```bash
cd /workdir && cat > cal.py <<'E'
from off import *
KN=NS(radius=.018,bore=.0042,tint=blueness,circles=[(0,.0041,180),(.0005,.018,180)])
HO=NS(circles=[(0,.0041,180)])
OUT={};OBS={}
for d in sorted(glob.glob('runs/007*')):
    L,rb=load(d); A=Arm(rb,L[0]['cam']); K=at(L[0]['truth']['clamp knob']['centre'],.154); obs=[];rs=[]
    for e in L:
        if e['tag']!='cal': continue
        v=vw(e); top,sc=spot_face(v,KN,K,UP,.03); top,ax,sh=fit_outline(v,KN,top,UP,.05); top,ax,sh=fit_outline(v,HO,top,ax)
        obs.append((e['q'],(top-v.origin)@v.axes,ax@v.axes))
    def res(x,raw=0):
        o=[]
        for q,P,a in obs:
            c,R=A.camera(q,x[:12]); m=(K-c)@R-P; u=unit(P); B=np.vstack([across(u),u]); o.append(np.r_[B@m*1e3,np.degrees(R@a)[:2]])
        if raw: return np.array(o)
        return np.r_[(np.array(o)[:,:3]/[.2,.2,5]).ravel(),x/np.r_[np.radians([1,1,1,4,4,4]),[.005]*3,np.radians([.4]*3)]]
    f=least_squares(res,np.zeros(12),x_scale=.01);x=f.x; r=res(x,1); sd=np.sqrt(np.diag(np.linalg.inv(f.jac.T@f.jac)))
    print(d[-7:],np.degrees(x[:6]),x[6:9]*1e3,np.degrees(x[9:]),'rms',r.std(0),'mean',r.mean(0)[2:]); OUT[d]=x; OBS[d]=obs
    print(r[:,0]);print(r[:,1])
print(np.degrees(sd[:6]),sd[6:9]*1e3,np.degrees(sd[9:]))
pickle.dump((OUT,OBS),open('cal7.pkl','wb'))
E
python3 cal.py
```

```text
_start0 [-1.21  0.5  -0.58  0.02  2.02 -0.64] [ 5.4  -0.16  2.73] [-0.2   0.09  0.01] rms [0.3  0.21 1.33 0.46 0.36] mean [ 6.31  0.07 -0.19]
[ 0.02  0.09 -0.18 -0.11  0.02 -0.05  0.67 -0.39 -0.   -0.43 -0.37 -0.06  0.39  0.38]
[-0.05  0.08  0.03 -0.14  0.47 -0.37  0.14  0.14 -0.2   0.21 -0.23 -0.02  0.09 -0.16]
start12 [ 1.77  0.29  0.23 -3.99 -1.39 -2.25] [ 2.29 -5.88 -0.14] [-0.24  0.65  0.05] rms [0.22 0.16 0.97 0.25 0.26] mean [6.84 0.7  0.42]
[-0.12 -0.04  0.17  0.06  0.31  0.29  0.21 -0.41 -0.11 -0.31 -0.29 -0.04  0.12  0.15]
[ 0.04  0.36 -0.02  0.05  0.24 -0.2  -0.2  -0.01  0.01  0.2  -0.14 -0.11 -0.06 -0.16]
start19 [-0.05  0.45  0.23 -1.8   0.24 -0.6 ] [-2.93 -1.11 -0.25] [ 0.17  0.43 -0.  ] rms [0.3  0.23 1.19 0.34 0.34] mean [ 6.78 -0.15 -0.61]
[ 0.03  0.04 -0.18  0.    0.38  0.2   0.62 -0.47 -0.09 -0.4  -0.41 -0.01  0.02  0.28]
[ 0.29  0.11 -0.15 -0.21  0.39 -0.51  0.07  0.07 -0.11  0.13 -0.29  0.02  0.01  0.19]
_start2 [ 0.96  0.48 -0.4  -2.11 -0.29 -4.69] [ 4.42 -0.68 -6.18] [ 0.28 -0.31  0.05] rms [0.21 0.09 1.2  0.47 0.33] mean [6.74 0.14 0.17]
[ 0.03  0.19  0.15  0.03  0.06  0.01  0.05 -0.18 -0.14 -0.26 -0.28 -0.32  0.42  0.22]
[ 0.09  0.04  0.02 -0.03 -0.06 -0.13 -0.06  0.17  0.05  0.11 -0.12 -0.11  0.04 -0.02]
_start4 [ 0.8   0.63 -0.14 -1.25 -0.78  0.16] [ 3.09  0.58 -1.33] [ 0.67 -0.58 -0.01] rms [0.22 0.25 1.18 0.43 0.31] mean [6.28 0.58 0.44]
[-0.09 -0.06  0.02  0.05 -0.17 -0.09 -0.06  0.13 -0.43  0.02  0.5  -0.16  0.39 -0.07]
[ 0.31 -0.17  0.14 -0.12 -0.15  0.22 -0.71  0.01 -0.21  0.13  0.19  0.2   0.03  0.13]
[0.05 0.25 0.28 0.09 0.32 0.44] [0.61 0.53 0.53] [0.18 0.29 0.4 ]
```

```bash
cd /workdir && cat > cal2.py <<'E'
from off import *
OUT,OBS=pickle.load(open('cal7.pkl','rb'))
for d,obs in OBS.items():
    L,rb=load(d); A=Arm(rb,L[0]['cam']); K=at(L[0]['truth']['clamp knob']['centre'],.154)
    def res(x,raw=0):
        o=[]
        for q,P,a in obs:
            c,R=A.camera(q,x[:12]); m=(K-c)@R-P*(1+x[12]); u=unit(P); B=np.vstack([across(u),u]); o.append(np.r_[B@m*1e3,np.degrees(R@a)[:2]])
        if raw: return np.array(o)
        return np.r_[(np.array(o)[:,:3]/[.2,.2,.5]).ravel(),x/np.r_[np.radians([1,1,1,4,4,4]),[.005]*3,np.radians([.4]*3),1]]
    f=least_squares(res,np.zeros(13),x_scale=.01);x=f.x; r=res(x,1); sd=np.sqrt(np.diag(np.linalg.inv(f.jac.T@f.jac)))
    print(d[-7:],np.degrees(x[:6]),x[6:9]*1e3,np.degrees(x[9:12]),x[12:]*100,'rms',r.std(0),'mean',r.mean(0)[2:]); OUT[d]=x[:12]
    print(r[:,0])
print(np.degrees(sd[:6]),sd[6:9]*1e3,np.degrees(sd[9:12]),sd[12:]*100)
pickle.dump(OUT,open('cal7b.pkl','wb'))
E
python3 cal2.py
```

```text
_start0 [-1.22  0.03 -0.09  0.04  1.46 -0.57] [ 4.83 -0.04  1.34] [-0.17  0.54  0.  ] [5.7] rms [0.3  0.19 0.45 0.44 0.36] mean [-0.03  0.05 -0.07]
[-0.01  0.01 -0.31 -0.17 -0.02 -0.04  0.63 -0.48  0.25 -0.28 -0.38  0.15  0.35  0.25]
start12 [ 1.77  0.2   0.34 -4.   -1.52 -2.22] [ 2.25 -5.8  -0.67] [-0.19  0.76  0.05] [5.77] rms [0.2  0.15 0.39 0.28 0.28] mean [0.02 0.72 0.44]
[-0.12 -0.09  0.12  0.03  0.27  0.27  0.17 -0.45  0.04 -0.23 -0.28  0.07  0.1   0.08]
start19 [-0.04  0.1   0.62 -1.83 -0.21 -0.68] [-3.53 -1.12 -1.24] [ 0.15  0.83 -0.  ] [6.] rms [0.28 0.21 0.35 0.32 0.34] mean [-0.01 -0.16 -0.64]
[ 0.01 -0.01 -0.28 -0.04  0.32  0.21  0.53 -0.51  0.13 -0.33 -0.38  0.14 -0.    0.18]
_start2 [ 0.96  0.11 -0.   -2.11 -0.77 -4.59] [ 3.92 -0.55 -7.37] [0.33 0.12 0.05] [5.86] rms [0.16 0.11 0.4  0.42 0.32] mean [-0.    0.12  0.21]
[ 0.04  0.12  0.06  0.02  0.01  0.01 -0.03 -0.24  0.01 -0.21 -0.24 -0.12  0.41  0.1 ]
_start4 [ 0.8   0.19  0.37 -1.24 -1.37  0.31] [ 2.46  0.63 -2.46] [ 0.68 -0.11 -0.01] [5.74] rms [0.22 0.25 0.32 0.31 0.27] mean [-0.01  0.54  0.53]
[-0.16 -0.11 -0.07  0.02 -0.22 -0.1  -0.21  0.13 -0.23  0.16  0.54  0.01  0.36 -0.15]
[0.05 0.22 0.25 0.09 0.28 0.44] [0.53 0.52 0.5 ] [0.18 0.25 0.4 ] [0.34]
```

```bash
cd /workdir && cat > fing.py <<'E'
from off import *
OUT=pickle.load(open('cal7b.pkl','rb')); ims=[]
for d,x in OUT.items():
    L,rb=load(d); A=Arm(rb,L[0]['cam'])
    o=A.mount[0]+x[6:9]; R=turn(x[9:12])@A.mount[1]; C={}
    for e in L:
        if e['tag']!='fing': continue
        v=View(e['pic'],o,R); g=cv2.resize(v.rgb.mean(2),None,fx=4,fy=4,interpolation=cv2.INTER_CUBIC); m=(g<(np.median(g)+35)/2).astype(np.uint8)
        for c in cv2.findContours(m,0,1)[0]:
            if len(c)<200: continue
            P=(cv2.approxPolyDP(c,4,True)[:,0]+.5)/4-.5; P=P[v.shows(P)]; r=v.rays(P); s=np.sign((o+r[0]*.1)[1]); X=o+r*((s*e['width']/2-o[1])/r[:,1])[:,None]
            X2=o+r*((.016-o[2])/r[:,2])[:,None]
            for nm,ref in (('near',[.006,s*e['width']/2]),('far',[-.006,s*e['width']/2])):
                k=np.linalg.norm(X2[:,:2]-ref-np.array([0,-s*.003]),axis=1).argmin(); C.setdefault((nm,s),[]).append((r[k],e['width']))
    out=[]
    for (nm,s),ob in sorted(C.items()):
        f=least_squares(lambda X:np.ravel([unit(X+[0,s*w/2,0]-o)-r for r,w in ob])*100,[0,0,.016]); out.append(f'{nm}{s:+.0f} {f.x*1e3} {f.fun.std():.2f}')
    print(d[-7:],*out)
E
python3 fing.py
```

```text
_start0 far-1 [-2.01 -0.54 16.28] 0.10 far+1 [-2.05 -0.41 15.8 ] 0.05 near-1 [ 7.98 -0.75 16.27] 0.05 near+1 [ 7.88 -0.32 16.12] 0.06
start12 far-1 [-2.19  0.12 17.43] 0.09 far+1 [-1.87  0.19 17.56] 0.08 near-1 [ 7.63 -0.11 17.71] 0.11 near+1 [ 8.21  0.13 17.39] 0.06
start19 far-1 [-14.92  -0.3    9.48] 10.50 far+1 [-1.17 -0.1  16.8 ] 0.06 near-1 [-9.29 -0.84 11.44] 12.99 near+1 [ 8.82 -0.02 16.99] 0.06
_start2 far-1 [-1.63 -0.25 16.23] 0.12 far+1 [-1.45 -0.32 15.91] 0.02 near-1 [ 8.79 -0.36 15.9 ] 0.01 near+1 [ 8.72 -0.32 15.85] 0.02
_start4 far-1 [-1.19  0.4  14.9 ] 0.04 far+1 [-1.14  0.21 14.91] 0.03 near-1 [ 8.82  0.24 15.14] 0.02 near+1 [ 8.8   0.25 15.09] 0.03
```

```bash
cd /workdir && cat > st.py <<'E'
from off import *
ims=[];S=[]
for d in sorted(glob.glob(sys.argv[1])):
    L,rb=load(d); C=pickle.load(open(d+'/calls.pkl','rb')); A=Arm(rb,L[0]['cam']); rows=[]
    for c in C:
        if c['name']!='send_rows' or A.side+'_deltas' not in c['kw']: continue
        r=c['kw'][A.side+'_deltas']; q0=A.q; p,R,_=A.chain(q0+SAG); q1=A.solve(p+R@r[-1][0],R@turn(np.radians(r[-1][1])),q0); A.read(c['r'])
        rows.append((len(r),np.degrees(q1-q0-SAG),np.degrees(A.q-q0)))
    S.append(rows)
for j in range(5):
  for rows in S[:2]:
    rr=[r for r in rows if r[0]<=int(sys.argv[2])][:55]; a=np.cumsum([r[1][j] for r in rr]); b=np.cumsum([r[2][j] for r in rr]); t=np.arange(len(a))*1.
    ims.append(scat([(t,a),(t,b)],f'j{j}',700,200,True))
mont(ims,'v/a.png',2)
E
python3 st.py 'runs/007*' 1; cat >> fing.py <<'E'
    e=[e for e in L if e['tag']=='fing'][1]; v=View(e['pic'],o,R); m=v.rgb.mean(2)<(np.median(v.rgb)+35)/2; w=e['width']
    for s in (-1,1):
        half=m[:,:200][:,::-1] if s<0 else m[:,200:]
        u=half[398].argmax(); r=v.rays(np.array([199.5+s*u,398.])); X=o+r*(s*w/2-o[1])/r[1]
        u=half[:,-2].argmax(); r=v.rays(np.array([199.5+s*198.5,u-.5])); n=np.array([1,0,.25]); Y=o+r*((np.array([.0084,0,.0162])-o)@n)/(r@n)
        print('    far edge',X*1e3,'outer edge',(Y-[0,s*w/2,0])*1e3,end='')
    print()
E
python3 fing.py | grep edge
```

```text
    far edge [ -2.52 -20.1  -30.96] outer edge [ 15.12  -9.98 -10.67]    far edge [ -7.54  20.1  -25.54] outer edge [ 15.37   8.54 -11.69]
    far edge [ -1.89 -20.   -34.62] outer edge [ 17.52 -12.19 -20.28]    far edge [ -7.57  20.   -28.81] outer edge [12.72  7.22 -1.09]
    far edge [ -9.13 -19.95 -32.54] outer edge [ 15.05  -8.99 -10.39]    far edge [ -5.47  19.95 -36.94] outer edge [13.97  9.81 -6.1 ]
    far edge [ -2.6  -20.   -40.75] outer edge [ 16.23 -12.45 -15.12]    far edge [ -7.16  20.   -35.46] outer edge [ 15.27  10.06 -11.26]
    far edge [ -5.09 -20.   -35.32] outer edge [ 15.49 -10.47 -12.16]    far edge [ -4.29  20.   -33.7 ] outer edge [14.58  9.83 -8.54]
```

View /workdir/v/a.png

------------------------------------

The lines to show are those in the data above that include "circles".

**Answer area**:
KN=NS(radius=.018,bore=.0042,tint=blueness,circles=[(0,.0041,180),(.0005,.018,180)])
HO=NS(circles=[(0,.0041,180)])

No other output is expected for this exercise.